File spoon-archives/marxism-theory.archive/marxism-theory_1997/marxism-theory.9711, message 57


From: "Jukka Laari" <jlaari-AT-dodo.jyu.fi>
Date: Sun, 23 Nov 1997 21:15:26 EET+200
Subject: MT: Re:Re: "Ve haff vays of making you talk"


Hi 

In general, I don't have any problems with what Leo says here: 

"  I don't think this is G's argument; in any case, it is certainly
not my view. I believe that any explanation of the Holocaust must take
into account a number of factors, starting with factors as basic as
the structure of the modern nation-state, and the dynamic of
totalitarianism that lies within its core. It must look at the
specific forms totalitarianism took in Nazi Germany, and account for
the others who ended up in the concentration camps, from gays to
Jehovah Witnesses to reds.
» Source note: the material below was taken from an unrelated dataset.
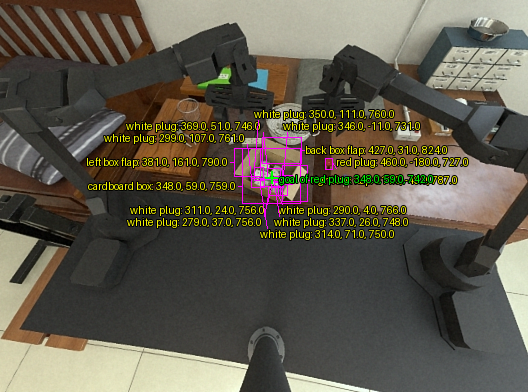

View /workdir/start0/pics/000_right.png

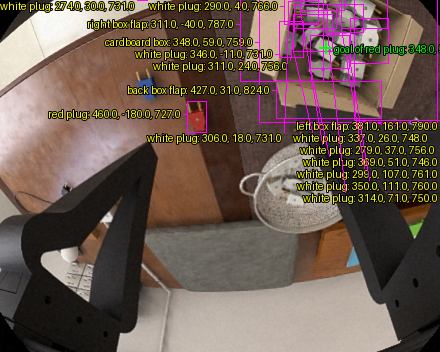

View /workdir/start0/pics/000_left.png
But part of that analysis must focus on the
ways in which German national culture was a fertile ground for these
developments. Could the Holocaust have happened elsewhere? Certainly,
and it still does happen, if not on the same scale, today, from Bosnia
to Rwanda. But it did happen in Germany, and some of the reasons why
it did are traceable to German national culture and the role of
anti-Semitism in it. "

I just want to make one thing clear. Leo's reference ("this is [not] 
G's argument") is to my earlier post - 

<< The point is that Goldhagenian argument Leo summarized above is at 
odds with the facts: holocaust wasn't 'natural' or 'lawlike' result 
of German cultural and social history. Instead it would have been 
more understandable if it had happened somewhere east of Germany. 
Holocaust had quite weird and specific genesis and history and it's 
not explainable by German culture or German psyche.  >>

- to which Leo says: "I don't think this is G's argument".  The 
'Goldhagenian argument' I was referring to, as summarized by Leo, I 
simply copied from your earlier post: 

" As I understand his argument, it was that anti-Semitism was such a
'normal' part of early twentieth century national German culture that
ordinary Germans were only too willing to be participants in the
'final solution'. " 

I understand this to mean that German culture is explanans. My point 
was that it cannot be so, because anti-semitism was part of (perhaps) 
every european culture at that time. Therefore holocaust cannot be 
explained by reference to culture only.